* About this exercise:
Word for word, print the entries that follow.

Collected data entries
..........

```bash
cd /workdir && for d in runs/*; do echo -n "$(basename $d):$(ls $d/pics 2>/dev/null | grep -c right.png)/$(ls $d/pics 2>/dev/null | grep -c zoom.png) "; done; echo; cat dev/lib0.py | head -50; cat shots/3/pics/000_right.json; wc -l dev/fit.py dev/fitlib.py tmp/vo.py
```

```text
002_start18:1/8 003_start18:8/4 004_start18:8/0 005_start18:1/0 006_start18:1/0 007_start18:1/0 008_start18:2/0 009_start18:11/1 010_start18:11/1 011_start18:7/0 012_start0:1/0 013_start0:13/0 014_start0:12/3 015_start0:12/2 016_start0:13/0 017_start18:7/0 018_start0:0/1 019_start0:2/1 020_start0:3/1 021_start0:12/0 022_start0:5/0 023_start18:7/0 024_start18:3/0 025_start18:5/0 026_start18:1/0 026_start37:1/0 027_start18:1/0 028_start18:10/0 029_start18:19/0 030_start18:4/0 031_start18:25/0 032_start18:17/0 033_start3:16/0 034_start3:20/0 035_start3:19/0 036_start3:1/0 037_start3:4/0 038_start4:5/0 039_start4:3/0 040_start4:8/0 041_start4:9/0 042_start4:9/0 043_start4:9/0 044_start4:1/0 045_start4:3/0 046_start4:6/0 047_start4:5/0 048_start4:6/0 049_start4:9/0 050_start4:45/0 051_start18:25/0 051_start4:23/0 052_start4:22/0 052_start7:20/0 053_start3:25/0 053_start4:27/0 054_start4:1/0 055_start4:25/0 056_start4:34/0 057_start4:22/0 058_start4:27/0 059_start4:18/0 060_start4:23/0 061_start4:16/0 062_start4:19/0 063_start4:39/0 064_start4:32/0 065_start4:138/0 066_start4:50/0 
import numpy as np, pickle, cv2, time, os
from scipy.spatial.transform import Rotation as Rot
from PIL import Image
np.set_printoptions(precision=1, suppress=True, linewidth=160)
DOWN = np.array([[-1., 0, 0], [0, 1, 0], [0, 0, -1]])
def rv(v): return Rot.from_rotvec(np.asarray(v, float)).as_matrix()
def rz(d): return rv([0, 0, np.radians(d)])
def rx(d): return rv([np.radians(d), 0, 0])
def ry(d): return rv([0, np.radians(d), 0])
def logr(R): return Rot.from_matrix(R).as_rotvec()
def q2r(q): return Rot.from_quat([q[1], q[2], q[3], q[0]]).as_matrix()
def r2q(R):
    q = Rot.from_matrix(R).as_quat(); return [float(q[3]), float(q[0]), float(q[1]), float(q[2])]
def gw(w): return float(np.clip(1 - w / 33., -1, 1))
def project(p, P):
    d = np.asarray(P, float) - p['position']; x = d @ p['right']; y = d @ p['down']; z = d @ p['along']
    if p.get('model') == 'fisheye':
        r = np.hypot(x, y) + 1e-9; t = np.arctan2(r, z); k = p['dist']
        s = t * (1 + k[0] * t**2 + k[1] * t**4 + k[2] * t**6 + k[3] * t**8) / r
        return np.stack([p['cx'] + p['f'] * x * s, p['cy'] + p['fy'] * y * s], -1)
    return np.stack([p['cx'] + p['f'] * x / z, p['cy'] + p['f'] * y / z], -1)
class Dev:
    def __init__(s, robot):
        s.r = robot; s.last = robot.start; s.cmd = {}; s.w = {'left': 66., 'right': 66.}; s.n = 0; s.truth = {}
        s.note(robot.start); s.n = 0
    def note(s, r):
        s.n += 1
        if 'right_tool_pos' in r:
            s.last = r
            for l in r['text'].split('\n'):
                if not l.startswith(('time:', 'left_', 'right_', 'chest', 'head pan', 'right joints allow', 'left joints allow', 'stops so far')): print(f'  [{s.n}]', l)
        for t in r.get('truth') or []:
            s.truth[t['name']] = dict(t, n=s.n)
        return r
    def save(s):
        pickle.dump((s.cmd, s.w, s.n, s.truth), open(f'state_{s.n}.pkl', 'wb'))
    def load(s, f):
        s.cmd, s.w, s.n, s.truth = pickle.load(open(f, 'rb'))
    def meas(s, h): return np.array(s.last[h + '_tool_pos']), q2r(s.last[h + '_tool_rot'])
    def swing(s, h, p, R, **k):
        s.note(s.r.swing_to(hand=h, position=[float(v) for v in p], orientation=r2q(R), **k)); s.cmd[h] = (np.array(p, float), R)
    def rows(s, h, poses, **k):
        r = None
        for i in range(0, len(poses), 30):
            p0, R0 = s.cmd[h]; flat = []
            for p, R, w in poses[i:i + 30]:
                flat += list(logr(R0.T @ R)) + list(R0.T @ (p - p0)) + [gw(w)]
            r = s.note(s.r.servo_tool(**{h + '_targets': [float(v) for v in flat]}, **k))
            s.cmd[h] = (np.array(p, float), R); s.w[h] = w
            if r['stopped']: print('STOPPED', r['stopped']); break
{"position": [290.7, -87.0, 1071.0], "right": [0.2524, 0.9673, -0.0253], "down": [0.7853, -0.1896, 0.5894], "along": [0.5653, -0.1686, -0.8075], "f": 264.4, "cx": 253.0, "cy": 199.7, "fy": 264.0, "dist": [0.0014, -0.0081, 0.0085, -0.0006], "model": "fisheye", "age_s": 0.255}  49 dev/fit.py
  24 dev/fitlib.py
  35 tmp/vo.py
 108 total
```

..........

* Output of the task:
```bash
cd /workdir && for d in runs/*; do echo -n "$(basename $d):$(ls $d/pics 2>/dev/null | grep -c right.png)/$(ls $d/pics 2>/dev/null | grep -c zoom.png) "; done; echo; cat dev/lib0.py | head -50; cat shots/3/pics/000_right.json; wc -l dev/fit.py dev/fitlib.py tmp/vo.py
```

```text
002_start18:1/8 003_start18:8/4 004_start18:8/0 005_start18:1/0 006_start18:1/0 007_start18:1/0 008_start18:2/0 009_start18:11/1 010_start18:11/1 011_start18:7/0 012_start0:1/0 013_start0:13/0 014_start0:12/3 015_start0:12/2 016_start0:13/0 017_start18:7/0 018_start0:0/1 019_start0:2/1 020_start0:3/1 021_start0:12/0 022_start0:5/0 023_start18:7/0 024_start18:3/0 025_start18:5/0 026_start18:1/0 026_start37:1/0 027_start18:1/0 028_start18:10/0 029_start18:19/0 030_start18:4/0 031_start18:25/0 032_start18:17/0 033_start3:16/0 034_start3:20/0 035_start3:19/0 036_start3:1/0 037_start3:4/0 038_start4:5/0 039_start4:3/0 040_start4:8/0 041_start4:9/0 042_start4:9/0 043_start4:9/0 044_start4:1/0 045_start4:3/0 046_start4:6/0 047_start4:5/0 048_start4:6/0 049_start4:9/0 050_start4:45/0 051_start18:25/0 051_start4:23/0 052_start4:22/0 052_start7:20/0 053_start3:25/0 053_start4:27/0 054_start4:1/0 055_start4:25/0 056_start4:34/0 057_start4:22/0 058_start4:27/0 059_start4:18/0 060_start4:23/0 061_start4:16/0 062_start4:19/0 063_start4:39/0 064_start4:32/0 065_start4:138/0 066_start4:50/0 
import numpy as np, pickle, cv2, time, os
from scipy.spatial.transform import Rotation as Rot
from PIL import Image
np.set_printoptions(precision=1, suppress=True, linewidth=160)
DOWN = np.array([[-1., 0, 0], [0, 1, 0], [0, 0, -1]])
def rv(v): return Rot.from_rotvec(np.asarray(v, float)).as_matrix()
def rz(d): return rv([0, 0, np.radians(d)])
def rx(d): return rv([np.radians(d), 0, 0])
def ry(d): return rv([0, np.radians(d), 0])
def logr(R): return Rot.from_matrix(R).as_rotvec()
def q2r(q): return Rot.from_quat([q[1], q[2], q[3], q[0]]).as_matrix()
def r2q(R):
    q = Rot.from_matrix(R).as_quat(); return [float(q[3]), float(q[0]), float(q[1]), float(q[2])]
def gw(w): return float(np.clip(1 - w / 33., -1, 1))
def project(p, P):
    d = np.asarray(P, float) - p['position']; x = d @ p['right']; y = d @ p['down']; z = d @ p['along']
    if p.get('model') == 'fisheye':
        r = np.hypot(x, y) + 1e-9; t = np.arctan2(r, z); k = p['dist']
        s = t * (1 + k[0] * t**2 + k[1] * t**4 + k[2] * t**6 + k[3] * t**8) / r
        return np.stack([p['cx'] + p['f'] * x * s, p['cy'] + p['fy'] * y * s], -1)
    return np.stack([p['cx'] + p['f'] * x / z, p['cy'] + p['f'] * y / z], -1)
class Dev:
    def __init__(s, robot):
        s.r = robot; s.last = robot.start; s.cmd = {}; s.w = {'left': 66., 'right': 66.}; s.n = 0; s.truth = {}
        s.note(robot.start); s.n = 0
    def note(s, r):
        s.n += 1
        if 'right_tool_pos' in r:
            s.last = r
            for l in r['text'].split('\n'):
                if not l.startswith(('time:', 'left_', 'right_', 'chest', 'head pan', 'right joints allow', 'left joints allow', 'stops so far')): print(f'  [{s.n}]', l)
        for t in r.get('truth') or []:
            s.truth[t['name']] = dict(t, n=s.n)
        return r
    def save(s):
        pickle.dump((s.cmd, s.w, s.n, s.truth), open(f'state_{s.n}.pkl', 'wb'))
    def load(s, f):
        s.cmd, s.w, s.n, s.truth = pickle.load(open(f, 'rb'))
    def meas(s, h): return np.array(s.last[h + '_tool_pos']), q2r(s.last[h + '_tool_rot'])
    def swing(s, h, p, R, **k):
        s.note(s.r.swing_to(hand=h, position=[float(v) for v in p], orientation=r2q(R), **k)); s.cmd[h] = (np.array(p, float), R)
    def rows(s, h, poses, **k):
        r = None
        for i in range(0, len(poses), 30):
            p0, R0 = s.cmd[h]; flat = []
            for p, R, w in poses[i:i + 30]:
                flat += list(logr(R0.T @ R)) + list(R0.T @ (p - p0)) + [gw(w)]
            r = s.note(s.r.servo_tool(**{h + '_targets': [float(v) for v in flat]}, **k))
            s.cmd[h] = (np.array(p, float), R); s.w[h] = w
            if r['stopped']: print('STOPPED', r['stopped']); break
{"position": [290.7, -87.0, 1071.0], "right": [0.2524, 0.9673, -0.0253], "down": [0.7853, -0.1896, 0.5894], "along": [0.5653, -0.1686, -0.8075], "f": 264.4, "cx": 253.0, "cy": 199.7, "fy": 264.0, "dist": [0.0014, -0.0081, 0.0085, -0.0006], "model": "fisheye", "age_s": 0.255}  49 dev/fit.py
  24 dev/fitlib.py
  35 tmp/vo.py
 108 total
```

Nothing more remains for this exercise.